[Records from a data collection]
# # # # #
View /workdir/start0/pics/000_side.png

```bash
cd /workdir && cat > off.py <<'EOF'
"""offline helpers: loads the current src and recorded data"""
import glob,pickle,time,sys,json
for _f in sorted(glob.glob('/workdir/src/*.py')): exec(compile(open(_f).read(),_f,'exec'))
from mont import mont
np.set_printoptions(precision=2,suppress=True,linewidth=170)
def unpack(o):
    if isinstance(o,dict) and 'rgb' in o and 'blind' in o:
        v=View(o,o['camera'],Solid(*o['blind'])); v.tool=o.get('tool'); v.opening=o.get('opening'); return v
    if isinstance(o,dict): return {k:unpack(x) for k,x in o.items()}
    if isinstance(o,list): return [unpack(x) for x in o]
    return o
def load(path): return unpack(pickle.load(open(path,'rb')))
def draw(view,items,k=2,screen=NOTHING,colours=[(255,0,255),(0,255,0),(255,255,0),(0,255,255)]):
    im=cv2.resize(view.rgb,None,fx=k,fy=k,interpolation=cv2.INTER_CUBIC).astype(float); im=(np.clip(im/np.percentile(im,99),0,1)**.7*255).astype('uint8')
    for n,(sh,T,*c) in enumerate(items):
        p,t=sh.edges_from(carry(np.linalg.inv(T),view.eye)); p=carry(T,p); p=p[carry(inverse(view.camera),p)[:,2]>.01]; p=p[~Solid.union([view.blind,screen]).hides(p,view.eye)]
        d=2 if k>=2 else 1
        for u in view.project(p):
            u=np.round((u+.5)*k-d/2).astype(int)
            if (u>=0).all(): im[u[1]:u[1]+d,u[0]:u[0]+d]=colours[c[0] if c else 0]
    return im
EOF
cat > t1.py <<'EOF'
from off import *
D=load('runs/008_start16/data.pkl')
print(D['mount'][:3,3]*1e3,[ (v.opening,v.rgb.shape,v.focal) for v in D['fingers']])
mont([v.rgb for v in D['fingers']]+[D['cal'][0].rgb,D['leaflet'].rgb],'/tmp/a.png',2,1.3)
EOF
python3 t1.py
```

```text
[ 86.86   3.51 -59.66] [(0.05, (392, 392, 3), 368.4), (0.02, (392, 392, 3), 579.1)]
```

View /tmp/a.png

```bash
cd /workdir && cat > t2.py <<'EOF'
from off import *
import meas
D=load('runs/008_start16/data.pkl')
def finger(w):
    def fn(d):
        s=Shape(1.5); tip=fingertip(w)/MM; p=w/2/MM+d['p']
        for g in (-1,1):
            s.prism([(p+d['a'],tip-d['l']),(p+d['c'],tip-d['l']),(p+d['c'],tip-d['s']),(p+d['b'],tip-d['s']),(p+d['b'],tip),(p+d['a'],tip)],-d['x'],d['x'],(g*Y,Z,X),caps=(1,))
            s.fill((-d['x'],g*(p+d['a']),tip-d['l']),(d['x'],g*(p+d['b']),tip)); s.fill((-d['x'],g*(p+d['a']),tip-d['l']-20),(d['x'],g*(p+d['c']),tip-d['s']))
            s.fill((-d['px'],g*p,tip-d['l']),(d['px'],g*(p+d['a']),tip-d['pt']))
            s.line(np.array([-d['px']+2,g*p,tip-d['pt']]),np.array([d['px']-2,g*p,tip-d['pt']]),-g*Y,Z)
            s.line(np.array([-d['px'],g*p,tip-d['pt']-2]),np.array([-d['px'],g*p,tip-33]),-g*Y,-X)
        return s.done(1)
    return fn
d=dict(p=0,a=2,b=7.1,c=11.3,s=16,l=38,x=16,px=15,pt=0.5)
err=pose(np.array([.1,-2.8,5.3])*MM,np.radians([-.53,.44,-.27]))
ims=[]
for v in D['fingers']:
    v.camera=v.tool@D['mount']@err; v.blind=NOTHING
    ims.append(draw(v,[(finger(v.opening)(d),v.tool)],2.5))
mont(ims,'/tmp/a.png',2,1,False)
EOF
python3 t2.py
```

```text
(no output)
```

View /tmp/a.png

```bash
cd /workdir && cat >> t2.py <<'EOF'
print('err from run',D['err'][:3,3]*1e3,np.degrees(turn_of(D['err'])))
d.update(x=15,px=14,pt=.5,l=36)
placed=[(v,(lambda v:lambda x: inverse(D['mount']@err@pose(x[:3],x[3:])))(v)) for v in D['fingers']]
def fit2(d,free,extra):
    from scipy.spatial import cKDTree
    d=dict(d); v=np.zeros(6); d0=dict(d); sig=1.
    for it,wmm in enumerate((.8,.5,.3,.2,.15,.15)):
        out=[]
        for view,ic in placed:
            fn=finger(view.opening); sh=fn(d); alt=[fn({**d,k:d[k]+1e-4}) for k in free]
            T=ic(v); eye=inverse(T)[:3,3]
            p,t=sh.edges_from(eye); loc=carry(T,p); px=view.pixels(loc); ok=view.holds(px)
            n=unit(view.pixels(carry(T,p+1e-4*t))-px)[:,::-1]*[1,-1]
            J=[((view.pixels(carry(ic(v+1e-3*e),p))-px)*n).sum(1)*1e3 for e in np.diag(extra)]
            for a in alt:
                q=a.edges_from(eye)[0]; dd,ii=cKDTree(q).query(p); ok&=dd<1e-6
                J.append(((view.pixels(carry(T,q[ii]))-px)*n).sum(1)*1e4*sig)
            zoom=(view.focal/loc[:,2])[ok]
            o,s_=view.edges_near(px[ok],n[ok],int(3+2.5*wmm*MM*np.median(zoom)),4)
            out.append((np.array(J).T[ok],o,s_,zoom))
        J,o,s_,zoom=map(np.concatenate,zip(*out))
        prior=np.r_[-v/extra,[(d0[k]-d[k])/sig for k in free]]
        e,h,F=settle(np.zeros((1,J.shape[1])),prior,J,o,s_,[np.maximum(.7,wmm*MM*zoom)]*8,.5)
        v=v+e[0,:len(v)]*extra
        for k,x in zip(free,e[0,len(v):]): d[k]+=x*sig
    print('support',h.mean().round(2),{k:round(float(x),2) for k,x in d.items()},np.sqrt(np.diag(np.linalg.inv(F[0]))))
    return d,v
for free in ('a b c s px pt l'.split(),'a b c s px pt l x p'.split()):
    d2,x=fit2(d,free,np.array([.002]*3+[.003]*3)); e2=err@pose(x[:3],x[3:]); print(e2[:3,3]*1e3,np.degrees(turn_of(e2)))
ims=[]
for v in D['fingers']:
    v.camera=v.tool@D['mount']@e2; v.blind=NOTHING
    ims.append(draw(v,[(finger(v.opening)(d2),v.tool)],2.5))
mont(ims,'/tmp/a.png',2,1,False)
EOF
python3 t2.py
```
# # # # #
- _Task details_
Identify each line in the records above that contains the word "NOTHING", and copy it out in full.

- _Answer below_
def draw(view,items,k=2,screen=NOTHING,colours=[(255,0,255),(0,255,0),(255,255,0),(0,255,255)]):
    v.camera=v.tool@D['mount']@err; v.blind=NOTHING
    v.camera=v.tool@D['mount']@e2; v.blind=NOTHING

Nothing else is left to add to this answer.